Beleidsregel
In KB 746 is bepaald dat de SVB ontheffing van de
verzekeringsplicht verleent indien een belanghebbende voldoet aan de in de artikelen 18 of
22 genoemde criteria.
Bij de vaststelling van de hoogte van de
buitenlandse uitkering of de uitkering van een volkenrechtelijke organisatie in de zin van
artikel 22, eerste lid van KB 746, wordt deze uitkering omgerekend in euro’s op basis van de
door De Nederlandsche Bank gehanteerde wisselkoersen.
Indien de uitkering
is verkregen op grond van de wetgeving van een lidstaat van de EU die niet deelneemt aan de
Europese muntunie wordt de koers gehanteerd zoals voorgeschreven in artikel 107 van Vo.
574/72 voor zover deze koers voor betrokkene een gunstig resultaat oplevert.
In gevallen van hyperinflatie gaat de SVB uit van een meer recente koers. Van
hyperinflatie is volgens het beleid van de SVB sprake als valuta binnen één kwartaal een
devaluatie ten opzichte van de euro ondergaan van 20 procent of meer, of als valuta tijdens
twee aaneensluitende kwartalen een devaluatie ten opzichte van de euro ondergaan van 10
procent of meer per kwartaal.
Ontheffing van de verzekeringsplicht wordt
verleend met ingang van de eerste dag waarop aan de voorwaarden voor ontheffing is voldaan
mits het verzoek tot ontheffing binnen één jaar na die dag wordt ontvangen. Als het verzoek
tot ontheffing op een latere datum wordt ingediend dan wordt ontheffing van de
verzekeringsplicht verleend met ingang van de datum waarop het verzoek om ontheffing bij de
SVB is ingediend. In gevallen waarin deze handelwijze zou leiden tot onbillijkheden van
overwegende aard, is de SVB echter bevoegd de ontheffing te verlenen met een terugwerkende
kracht van ten hoogste drie jaar. De SVB beziet bij elk verzoek aan de hand van de
individuele feiten en omstandigheden of zich een onbillijkheid van overwegende aard
voordoet. De volgende - niet-limitatief genoemde - gevallen kunnen zich daarbij
voordoen:
- Het verzoek om ontheffing is ingediend binnen een
jaar nadat de reeds in Nederland wonende betrokkene de beschikking heeft ontvangen waarbij
aan hem de buitenlandse uitkering is toegekend.
- De late indiening van
het verzoek om ontheffing is een aantoonbaar gevolg van het verstrekken van onjuiste en/of
onvolledige voorlichting door een publiekrechtelijk orgaan (bijvoorbeeld de Belastingdienst)

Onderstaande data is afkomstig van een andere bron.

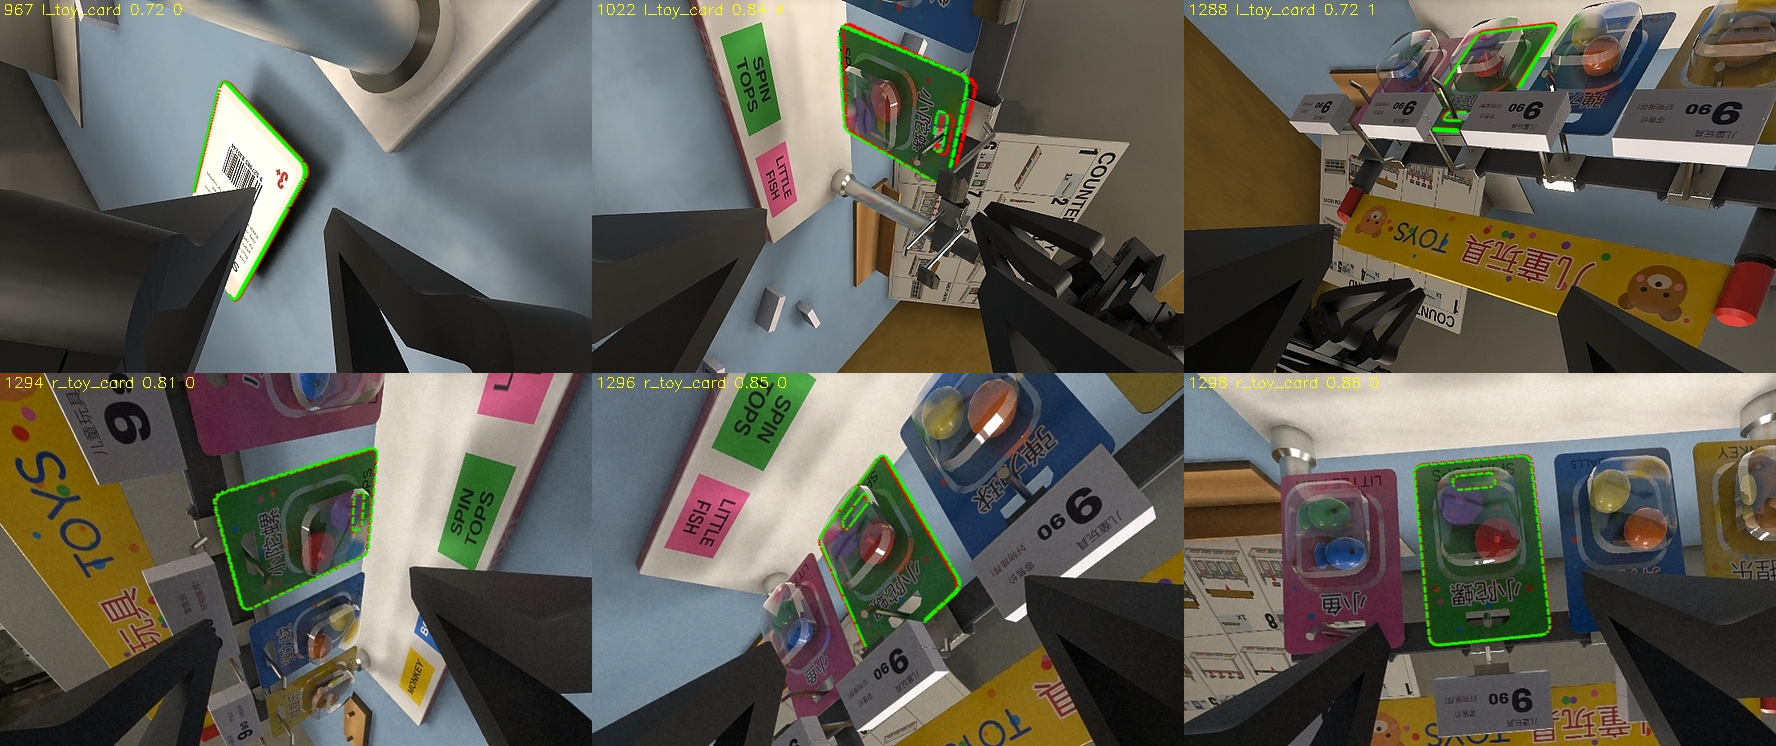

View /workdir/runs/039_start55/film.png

en betrokkene had redelijkerwijs niet aan die voorlichting hoeven te
twijfelen.
- Het verzoek om ontheffing is laat ingediend omdat de
betrokkene als gevolg van een geestelijke stoornis of een zware lichamelijke handicap niet
in staat was tijdig een verzoek in te dienen en niet van hem gevergd kon worden dat hij zich
liet vertegenwoordigen.
De SVB gaat ervan uit dat van
onbillijkheden van overwegende aard in ieder geval geen sprake kan zijn in gevallen die
volgens de beleidsregels neergelegd in Deel I, Bijzonder geval, SB1071 geen bijzonder geval
opleveren.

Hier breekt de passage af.